O conceito de desenvolvimento sustentável, conforme apresentado no Relatório Brundtland, refere-se a um modelo de desenvolvimento que atende às necessidades do presente sem comprometer a capacidade das futuras gerações de atenderem às suas próprias necessidades. O relatório destaca a importância de uma abordagem holística e colaborativa para enfrentar os desafios globais, promovendo um desenvolvimento que seja sustentável em diversas dimensões.
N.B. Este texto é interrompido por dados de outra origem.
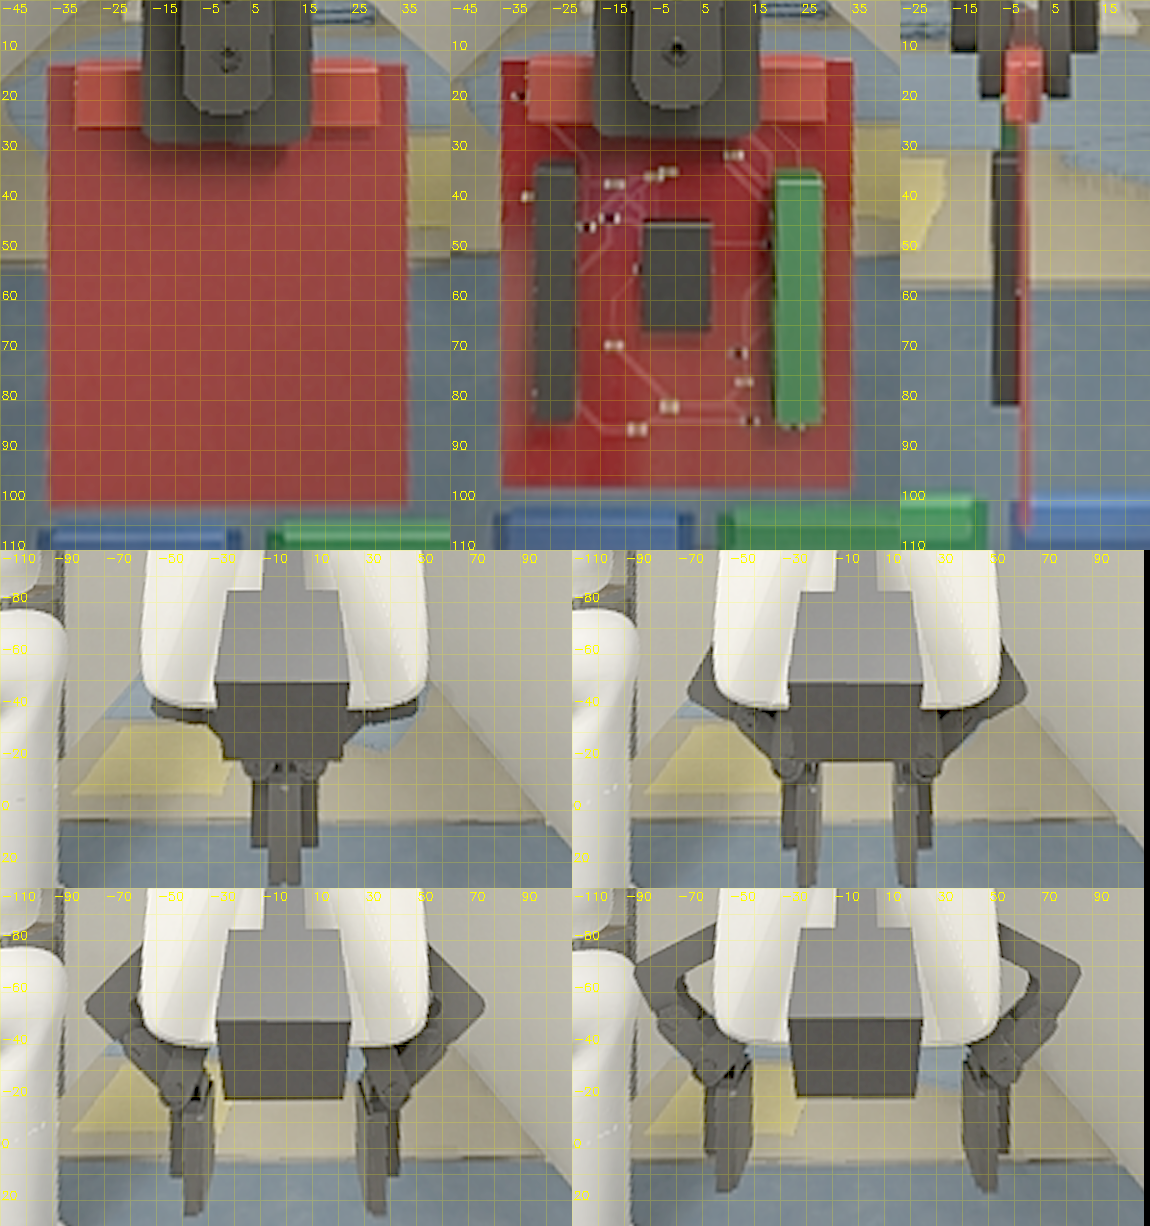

A noção de desenvolvimento sustentável, nesse contexto, pode ser definida como:
- A)a viabilização do crescimento econômico ilimitado a partir dos recursos naturais, mitigando sempre que possível os impactos ambientais decorrentes, de modo a maximizar os benefícios de sustentabilidade reais de longo prazo;
Errada, porque defende crescimento econômico ilimitado com mera mitigação de impactos, o que contraria a lógica de limites ambientais do desenvolvimento sustentável.
- B)a redução das desigualdades sociais, em detrimento das ambientais, a partir do uso dos recursos naturais para a promoção de um desenvolvimento econômico perene e contínuo;
Errada, porque trata a dimensão social como prioridade em detrimento da ambiental, criando um falso dilema que não corresponde ao conceito de sustentabilidade.
- C)a integração entre crescimento econômico, inclusão social e proteção ambiental, buscando um equilíbrio que permita o progresso humano e a preservação dos recursos naturais para as gerações futuras;
Certa, pois reúne crescimento econômico, inclusão social e proteção ambiental em equilíbrio, exatamente a ideia do desenvolvimento sustentável.
- D)a consideração das pegadas ambientais, com foco no aspecto social, por meio do qual são realizados empreendimentos econômicos direcionados ao progresso da sociedade atual;
Errada, porque desloca o foco para pegadas ambientais e empreendimentos voltados ao progresso atual, sem explicitar o equilíbrio entre as três dimensões.
- E)a promoção do desenvolvimento social e ambiental da sociedade possui ordem de importância maior do que a dimensão econômica, sendo necessária a redução do desenvolvimento econômico nas sociedades desenvolvidas.
Errada, porque atribui hierarquia às dimensões e propõe reduzir o desenvolvimento econômico, quando a ideia correta é compatibilizar os pilares, não suprimir um deles.
Gabarito: C
O Relatório Brundtland (Nosso Futuro Comum, 1987) popularizou a ideia de que desenvolvimento sustentável é aquele que atende às necessidades do presente sem esgotar a chance de as próximas gerações também viverem com dignidade. Em outras palavras, não basta crescer de qualquer jeito: é preciso crescer com responsabilidade. Na prática, isso exige equilibrar três dimensões que caminham juntas: economia, sociedade e meio ambiente. Se uma delas é ignorada, o projeto desanda. Não adianta enriquecer destruindo recursos naturais, nem preservar tudo sem pensar em emprego, renda e inclusão. O desafio é fazer as três peças funcionarem no mesmo tabuleiro. Por isso, o gabarito é a letra C. Ela descreve exatamente a integração entre crescimento econômico, inclusão social e proteção ambiental, com foco em equilíbrio e preservação para as gerações futuras. Essa é a leitura clássica do desenvolvimento sustentável na doutrina e também na prática normativa ambiental, em sintonia com o art. 225 da Constituição Federal, que impõe o dever de defender e preservar o meio ambiente para as presentes e futuras gerações. A FGV costuma cobrar esse tema com pegadinha conceitual: troca a ideia de equilíbrio por supremacia de uma dimensão sobre as outras, ou vende um crescimento econômico sem freio com uma maquiagem ambiental. Aqui, o núcleo é simples: sustentabilidade não é escolher entre economia, sociedade e ambiente, e sim compatibilizá-los.